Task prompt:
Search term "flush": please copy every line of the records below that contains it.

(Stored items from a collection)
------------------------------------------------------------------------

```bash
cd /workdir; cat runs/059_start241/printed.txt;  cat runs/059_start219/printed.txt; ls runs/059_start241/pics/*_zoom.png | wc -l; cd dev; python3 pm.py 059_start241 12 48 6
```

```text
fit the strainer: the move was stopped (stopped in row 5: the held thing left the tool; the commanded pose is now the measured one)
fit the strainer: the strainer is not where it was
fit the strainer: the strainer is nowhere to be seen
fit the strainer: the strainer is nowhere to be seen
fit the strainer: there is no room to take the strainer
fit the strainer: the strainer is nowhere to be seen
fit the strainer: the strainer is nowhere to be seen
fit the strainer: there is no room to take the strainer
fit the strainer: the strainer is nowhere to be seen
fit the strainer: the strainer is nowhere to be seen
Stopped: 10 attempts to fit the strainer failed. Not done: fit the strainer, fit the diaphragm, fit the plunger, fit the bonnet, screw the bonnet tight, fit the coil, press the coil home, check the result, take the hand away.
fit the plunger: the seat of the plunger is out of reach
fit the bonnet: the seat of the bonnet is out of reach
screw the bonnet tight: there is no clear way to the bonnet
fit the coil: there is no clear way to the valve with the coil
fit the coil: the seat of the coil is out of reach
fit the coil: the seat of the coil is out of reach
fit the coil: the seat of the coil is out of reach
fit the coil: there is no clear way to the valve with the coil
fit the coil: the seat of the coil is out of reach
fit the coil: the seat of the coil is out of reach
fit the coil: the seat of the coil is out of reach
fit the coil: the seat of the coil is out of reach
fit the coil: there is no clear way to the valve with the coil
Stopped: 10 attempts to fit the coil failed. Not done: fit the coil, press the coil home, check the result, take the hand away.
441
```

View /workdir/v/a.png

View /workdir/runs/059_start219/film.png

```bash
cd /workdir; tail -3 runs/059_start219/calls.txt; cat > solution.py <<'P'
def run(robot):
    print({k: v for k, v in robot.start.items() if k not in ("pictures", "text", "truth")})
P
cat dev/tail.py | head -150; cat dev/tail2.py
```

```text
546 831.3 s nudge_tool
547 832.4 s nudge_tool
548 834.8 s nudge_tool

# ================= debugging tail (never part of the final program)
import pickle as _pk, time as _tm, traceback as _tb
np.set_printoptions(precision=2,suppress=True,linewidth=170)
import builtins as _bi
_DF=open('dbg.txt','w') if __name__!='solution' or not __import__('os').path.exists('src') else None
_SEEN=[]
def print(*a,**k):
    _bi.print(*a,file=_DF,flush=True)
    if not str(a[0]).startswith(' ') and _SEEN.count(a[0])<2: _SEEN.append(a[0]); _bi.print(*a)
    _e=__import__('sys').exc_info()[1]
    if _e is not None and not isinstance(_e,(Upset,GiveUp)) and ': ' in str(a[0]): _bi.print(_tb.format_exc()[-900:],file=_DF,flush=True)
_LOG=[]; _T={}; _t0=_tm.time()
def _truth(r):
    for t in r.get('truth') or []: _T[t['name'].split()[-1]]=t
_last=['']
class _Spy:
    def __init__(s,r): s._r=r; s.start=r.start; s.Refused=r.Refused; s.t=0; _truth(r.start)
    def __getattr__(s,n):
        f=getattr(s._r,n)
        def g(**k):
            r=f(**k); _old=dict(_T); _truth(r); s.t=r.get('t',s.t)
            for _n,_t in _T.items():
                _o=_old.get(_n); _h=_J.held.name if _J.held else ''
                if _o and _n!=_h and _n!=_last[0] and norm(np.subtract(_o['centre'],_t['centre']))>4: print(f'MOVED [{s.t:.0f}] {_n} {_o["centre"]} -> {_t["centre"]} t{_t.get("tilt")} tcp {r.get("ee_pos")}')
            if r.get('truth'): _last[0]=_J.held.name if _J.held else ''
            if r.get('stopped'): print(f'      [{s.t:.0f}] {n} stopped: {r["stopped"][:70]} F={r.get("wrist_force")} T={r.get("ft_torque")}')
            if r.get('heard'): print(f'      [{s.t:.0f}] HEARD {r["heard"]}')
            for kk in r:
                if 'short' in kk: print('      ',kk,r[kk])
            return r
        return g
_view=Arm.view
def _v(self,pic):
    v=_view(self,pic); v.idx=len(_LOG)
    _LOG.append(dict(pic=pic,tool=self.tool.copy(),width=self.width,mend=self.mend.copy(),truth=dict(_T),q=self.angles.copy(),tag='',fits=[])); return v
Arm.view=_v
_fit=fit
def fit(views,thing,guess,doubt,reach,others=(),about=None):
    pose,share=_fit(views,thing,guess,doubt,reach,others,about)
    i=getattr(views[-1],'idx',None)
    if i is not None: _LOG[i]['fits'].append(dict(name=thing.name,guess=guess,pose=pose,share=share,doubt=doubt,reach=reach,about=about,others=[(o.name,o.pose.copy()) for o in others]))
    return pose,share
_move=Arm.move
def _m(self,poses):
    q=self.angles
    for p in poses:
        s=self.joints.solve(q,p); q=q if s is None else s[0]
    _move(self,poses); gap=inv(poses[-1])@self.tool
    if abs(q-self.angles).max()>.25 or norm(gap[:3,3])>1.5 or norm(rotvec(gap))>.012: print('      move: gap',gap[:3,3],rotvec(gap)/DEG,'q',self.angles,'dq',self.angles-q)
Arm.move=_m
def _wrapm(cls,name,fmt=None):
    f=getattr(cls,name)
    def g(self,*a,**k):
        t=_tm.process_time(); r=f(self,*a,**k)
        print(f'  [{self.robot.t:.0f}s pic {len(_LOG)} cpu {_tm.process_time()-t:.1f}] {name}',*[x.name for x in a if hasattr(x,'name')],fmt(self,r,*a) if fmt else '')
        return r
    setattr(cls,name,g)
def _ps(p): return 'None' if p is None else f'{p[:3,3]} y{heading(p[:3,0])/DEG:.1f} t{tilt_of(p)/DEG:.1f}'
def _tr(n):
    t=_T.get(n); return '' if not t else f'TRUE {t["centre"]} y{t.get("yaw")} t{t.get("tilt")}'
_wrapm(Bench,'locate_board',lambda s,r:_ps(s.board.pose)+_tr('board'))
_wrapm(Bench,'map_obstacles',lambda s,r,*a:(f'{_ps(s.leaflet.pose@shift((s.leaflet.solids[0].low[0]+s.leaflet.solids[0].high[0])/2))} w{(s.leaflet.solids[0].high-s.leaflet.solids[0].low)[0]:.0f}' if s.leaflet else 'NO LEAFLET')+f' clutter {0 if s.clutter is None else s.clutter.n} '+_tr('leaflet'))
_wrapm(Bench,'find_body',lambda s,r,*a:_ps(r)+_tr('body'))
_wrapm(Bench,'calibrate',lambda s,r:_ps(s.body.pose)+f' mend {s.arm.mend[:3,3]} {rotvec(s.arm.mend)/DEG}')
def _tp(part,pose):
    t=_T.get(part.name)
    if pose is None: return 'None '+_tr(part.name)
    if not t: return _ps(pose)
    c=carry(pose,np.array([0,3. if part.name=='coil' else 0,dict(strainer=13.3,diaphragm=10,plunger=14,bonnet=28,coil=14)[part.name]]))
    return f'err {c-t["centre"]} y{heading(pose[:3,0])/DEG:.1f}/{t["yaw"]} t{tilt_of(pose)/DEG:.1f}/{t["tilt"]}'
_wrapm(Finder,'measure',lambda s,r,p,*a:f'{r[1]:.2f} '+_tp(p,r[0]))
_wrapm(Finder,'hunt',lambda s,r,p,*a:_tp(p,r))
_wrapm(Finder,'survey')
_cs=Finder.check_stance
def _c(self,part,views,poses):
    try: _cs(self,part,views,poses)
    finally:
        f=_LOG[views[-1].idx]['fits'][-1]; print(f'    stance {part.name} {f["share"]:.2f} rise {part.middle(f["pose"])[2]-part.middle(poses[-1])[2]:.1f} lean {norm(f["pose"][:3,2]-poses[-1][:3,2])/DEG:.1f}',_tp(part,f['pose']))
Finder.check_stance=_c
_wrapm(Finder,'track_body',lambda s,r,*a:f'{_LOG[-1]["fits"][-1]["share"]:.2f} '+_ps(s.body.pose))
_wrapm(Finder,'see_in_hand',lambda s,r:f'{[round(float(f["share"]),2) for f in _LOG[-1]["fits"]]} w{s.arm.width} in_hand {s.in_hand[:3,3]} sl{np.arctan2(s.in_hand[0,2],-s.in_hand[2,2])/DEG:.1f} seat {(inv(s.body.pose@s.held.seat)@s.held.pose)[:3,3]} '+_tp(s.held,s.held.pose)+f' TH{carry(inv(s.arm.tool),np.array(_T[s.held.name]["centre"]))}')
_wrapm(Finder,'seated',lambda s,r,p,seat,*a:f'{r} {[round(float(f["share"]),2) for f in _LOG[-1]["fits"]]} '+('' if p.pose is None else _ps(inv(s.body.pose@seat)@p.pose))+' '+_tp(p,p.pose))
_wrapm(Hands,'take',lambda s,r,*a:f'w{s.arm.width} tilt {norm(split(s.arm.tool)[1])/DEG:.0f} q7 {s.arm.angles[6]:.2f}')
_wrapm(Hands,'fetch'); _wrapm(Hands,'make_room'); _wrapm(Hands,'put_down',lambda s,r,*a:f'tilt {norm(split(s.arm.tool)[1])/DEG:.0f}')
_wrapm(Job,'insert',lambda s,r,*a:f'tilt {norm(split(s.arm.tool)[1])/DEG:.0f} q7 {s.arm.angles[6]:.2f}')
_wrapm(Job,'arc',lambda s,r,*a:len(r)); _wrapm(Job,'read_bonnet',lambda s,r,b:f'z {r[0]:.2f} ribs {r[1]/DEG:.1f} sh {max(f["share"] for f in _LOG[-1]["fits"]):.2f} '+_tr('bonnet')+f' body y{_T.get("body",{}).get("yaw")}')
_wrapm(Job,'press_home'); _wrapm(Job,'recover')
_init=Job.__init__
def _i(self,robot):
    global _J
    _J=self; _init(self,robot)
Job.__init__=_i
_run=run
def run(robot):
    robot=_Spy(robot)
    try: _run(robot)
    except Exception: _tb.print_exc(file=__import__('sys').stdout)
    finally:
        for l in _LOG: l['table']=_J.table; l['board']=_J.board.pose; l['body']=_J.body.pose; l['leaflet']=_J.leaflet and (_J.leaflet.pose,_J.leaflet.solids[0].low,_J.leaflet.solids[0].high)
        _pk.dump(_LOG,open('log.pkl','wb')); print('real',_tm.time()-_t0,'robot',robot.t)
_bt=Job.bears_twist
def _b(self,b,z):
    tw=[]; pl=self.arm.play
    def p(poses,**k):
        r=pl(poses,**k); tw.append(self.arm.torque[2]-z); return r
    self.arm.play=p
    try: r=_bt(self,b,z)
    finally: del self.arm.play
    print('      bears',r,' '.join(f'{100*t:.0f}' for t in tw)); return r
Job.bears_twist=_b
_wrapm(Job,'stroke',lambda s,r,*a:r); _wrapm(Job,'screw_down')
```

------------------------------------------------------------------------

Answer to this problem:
    _bi.print(*a,file=_DF,flush=True)
    if _e is not None and not isinstance(_e,(Upset,GiveUp)) and ': ' in str(a[0]): _bi.print(_tb.format_exc()[-900:],file=_DF,flush=True)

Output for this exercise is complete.